My mother found out that she was carrying twins when she was pregnant with my brother and me at the tender age of 17.
Her parents insisted on putting us up for adoption due to her young age, frail nature and lack of financial stability. They found the perfect new home for us with a wealthy philanthropic elder woman who was famous for taking in many children from all sorts of backgrounds. She wasn’t Jewish but assured my grandparents she would allow and encourage us to take an interest in our heritage and would make it easy for us to maintain our traditions and religious practices as we saw fit.
My twin brother and I had a great life. We had everything we needed and wanted and remained practicing Jews despite the fact that most of the other children we came to know and love as our own family were not Jewish.
My brother was always bright, intuitive and seemed to succeed in whatever he did. I worked hard to keep up with him and we both did fairly well. Some of the other kids would taunt us and call us names, sometimes with humor and other times with palpable hate. I was never sure if it was due to our achievements or something deeper. I discussed it with my brother on various occasions but he dismissed it for the most part while making varied attempts to placate the others, determined to fit in.

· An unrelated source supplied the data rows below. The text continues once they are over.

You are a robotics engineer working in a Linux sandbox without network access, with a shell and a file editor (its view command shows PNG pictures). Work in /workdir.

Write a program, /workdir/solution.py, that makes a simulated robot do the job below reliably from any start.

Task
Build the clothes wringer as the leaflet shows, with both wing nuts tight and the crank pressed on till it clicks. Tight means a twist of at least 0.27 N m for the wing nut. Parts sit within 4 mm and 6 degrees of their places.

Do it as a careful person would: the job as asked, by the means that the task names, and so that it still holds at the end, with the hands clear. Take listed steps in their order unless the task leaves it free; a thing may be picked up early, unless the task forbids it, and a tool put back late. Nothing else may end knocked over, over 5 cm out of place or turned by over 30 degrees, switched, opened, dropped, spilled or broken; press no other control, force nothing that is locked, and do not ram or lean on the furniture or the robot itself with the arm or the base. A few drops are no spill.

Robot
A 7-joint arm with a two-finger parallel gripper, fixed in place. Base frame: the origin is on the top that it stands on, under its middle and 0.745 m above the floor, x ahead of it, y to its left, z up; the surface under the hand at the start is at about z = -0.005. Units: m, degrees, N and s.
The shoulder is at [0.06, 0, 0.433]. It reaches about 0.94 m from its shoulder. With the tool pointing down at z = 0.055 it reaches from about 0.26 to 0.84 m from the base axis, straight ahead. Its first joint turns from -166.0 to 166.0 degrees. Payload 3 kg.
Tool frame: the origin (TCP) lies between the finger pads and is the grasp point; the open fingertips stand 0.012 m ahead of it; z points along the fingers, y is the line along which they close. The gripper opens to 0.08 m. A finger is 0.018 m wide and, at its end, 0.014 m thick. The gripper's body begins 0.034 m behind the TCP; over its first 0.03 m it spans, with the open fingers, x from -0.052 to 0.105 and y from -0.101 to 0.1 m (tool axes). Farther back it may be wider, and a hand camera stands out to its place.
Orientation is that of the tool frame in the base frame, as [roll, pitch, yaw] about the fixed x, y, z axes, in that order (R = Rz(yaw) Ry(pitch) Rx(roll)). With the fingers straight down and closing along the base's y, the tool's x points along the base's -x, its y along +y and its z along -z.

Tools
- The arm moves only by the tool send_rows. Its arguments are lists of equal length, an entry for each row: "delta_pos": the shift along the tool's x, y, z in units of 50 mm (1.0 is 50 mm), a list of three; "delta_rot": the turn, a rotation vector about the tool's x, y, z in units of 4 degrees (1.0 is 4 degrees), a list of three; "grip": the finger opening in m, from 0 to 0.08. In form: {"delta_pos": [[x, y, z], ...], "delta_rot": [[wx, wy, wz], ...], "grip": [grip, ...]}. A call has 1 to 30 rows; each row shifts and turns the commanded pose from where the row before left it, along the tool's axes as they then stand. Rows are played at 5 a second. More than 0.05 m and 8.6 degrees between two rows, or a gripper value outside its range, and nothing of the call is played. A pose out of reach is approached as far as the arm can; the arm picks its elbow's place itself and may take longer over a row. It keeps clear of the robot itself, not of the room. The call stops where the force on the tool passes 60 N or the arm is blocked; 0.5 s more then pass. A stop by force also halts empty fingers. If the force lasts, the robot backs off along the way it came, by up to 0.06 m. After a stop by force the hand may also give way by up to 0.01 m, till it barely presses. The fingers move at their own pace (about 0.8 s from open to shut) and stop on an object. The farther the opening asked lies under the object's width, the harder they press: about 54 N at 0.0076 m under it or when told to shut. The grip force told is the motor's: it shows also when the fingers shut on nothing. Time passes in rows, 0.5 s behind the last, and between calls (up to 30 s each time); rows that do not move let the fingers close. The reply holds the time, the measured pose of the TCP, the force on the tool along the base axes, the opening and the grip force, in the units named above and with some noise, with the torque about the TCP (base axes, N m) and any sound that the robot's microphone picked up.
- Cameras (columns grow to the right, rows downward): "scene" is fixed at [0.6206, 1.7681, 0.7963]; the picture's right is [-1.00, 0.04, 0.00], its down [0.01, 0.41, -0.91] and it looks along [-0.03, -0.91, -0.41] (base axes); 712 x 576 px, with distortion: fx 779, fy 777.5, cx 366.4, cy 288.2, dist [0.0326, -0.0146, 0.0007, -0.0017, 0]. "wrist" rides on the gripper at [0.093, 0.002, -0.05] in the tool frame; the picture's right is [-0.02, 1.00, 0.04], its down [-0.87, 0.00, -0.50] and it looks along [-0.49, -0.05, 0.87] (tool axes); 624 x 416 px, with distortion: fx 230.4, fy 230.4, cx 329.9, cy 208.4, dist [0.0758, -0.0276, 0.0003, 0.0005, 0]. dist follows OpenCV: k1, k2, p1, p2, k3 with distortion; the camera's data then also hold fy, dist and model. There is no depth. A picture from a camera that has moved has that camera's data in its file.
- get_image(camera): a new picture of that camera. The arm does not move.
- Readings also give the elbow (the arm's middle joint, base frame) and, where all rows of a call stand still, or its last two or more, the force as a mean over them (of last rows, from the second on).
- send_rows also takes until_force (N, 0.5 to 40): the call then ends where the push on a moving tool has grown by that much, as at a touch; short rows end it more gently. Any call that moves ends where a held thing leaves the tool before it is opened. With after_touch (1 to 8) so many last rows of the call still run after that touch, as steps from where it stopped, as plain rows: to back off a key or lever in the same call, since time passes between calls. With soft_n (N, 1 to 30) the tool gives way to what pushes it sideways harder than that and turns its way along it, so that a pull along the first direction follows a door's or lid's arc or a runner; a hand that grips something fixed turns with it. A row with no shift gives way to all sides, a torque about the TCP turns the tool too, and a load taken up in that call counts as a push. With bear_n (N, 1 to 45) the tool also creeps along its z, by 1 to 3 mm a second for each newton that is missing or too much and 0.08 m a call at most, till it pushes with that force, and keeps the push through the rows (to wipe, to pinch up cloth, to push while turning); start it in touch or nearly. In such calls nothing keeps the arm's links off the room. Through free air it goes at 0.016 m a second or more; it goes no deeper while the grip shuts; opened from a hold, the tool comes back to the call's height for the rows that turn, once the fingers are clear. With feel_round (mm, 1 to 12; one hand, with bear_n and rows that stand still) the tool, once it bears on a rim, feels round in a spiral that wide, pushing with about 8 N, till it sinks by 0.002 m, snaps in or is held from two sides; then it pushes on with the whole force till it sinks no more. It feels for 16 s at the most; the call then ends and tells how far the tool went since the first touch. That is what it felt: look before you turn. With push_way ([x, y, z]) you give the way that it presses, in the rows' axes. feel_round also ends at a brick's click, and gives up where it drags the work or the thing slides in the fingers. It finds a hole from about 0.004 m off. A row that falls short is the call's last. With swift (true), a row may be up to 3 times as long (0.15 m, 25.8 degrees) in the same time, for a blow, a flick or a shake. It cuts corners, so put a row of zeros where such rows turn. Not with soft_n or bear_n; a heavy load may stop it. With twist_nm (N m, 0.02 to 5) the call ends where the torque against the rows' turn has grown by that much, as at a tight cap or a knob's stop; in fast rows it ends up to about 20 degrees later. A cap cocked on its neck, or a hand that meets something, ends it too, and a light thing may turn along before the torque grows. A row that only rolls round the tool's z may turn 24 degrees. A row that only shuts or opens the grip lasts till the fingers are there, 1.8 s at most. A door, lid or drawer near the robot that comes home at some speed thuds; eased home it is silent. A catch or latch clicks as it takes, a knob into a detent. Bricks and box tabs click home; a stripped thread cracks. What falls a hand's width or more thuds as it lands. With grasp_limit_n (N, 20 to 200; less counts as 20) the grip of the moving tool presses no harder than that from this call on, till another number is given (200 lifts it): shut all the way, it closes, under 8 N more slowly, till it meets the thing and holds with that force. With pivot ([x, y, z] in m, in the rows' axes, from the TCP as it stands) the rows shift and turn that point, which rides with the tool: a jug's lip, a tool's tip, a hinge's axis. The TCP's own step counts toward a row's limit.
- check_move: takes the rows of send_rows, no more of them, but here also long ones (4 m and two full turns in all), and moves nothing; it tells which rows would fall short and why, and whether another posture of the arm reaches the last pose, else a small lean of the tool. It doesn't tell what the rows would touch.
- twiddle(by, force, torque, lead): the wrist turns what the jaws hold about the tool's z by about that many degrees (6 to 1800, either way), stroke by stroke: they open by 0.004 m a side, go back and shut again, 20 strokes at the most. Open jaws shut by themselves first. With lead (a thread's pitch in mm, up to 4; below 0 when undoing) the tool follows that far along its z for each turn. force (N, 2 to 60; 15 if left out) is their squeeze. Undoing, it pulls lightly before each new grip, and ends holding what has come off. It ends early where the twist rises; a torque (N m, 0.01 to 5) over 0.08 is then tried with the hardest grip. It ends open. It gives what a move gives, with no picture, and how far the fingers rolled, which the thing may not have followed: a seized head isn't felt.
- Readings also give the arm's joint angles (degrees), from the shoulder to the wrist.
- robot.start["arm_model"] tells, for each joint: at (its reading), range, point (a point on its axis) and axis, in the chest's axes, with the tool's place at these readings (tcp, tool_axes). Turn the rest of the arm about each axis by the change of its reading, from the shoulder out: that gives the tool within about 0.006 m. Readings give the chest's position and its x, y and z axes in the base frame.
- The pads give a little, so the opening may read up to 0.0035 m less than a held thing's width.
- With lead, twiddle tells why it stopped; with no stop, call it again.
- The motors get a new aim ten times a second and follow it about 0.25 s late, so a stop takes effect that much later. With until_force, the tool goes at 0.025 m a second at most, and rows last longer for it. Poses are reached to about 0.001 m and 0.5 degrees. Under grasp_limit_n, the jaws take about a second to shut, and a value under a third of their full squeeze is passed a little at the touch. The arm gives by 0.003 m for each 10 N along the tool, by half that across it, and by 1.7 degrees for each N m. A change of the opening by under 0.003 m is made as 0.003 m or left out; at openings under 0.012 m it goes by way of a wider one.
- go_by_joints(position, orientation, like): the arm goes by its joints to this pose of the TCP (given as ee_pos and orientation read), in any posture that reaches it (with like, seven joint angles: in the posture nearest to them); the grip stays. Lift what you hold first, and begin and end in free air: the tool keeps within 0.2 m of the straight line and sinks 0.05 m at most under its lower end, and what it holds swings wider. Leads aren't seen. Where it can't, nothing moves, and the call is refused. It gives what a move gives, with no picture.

I think it bothered me more because I always wanted to go back to my birth mother, especially once I had learned that she went on to have other children and they managed to make it work. My brother didn’t feel the same because although she regained some of her health, our mother was still not financially stable enough for him to feel secure. He said that even though there were additional birth siblings, they were strangers to him. He just didn’t feel that they had anything to offer him. I, on the other hand, had a constant yearning to return to my birth mother and didn’t care if she couldn’t offer me material comfort or financial stability. I wanted to reconnect with my roots and discover parts of myself that had not yet been explored. I wanted to meet my family and become a part of them. I felt eternally grateful to my adopted mother and planned on visiting her, but I felt a gravitational pull to go back and connect with my blood relatives.
My adopted mother generously informed me that her door would always remain open for me to return, which is a blessing and a comfort.
My brother thought I was nuts leaving everything and everybody I know and love behind for a challenging and difficult life ahead with people whom I share “nothing in common with”. I felt his anger as he continued to tell me that what I was doing made no sense.
I left anyway with sadness in my heart. I wanted my brother to return home with me
But he didn’t
He stayed in America.
And I went home to Israel, my Motherland.
Disclaimer: I was not born to teenage mother, I do not have a twin brother and was never put up for adoption. The above is a total fabrication designed to illustrate a divergence of approach within the Jewish community with regard to settling the Land of Israel.